C.G. v. J.H.
172 A.3d 43
Pa. Super. Ct.2017Background
- Child J.W.H. born 2006 in Florida via intrauterine insemination during a same-sex relationship; J.H. is the biological mother.
- C.G. lived with J.H. and the child for ~6 years; parties separated in early 2012, after which J.H. and child moved to Pennsylvania.
- C.G. filed for shared legal custody and partial physical custody in December 2015 claiming both parental and in loco parentis status.
- J.H. filed preliminary objections asserting C.G. lacked standing, disputing C.G.’s characterization of her role (saying C.G. was a partner/babysitter, not a co-parent).
- Trial court held evidentiary hearings, found conflicting testimony, and concluded C.G. was neither a legal parent nor in loco parentis; it sustained the standing objection and dismissed the complaint.

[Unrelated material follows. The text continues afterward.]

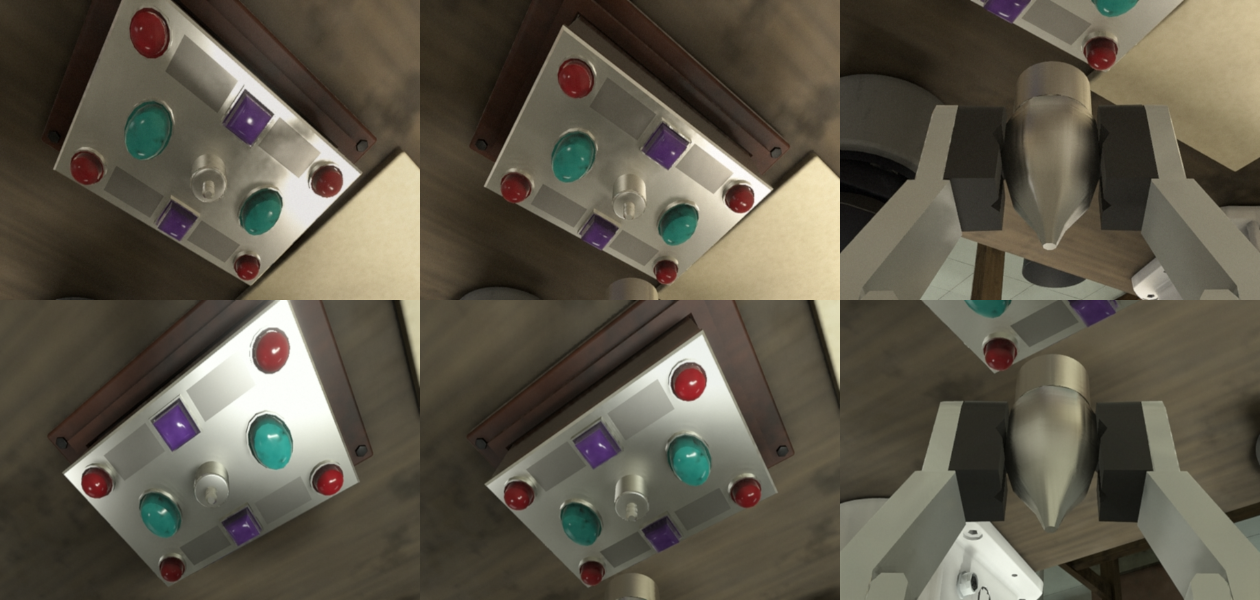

- On appeal, C.G. challenged the legal standard applied, the in loco parentis finding, the weight given to post-separation conduct, and argued she was a parent under 23 Pa.C.S. § 5324(1).
Issues
| Issue | Plaintiff's Argument (C.G.) | Defendant's Argument (J.H.) | Held |
|---|---|---|---|
| Whether C.G. is a “parent” under 23 Pa.C.S. § 5324(1) | Biology should not control; C.G. jointly conceived and raised the child and thus is a parent | At birth C.G. was not legally a parent (no marriage/second-parent adoption); under Pa. law “parent” means biological or adoptive parent | Court: Not a parent under §5324(1); Pennsylvania precedent treats nonbiological nonadoptive partners as third parties |
| Whether C.G. stood in loco parentis (standing under §5324(2)) | C.G. acted as a co-parent for six years (care, household, presence at birth, beneficiary on policy) | J.H.: C.G. was largely a partner/babysitter, did not make parental decisions, provided only household contributions, minimal post-separation contact | Court: After hearing, found C.G. did not assume parental duties or decision-making and thus lacked in loco parentis status |
| Proper legal standard for deciding standing on preliminary objections | Trial court should have applied the demurrer “clear and free from doubt” standard (or not weigh evidence to deny standing) | Where factual disputes exist, the court may hold an evidentiary hearing under Pa.R.Civ.P. 1028(c)(2) and resolve credibility; standing must be proved at hearing | Court: No error—because the court held a factual hearing, it properly resolved disputed facts and was not bound to the demurrer standard |
| Whether post-separation conduct was improperly given excessive weight | Once standing exists it does not vanish; post-separation inactivity alone should not defeat standing | Post-separation conduct is relevant to whether in loco parentis ever existed; courts may weigh it alongside pre-separation conduct | Court: Proper to consider post-separation conduct; here it supported conclusion that C.G. never assumed parental status |
Key Cases Cited
- T.B. v. L.R.M., 786 A.2d 913 (Pa. 2001) (defines in loco parentis, sets stringent test and deference to trial court findings)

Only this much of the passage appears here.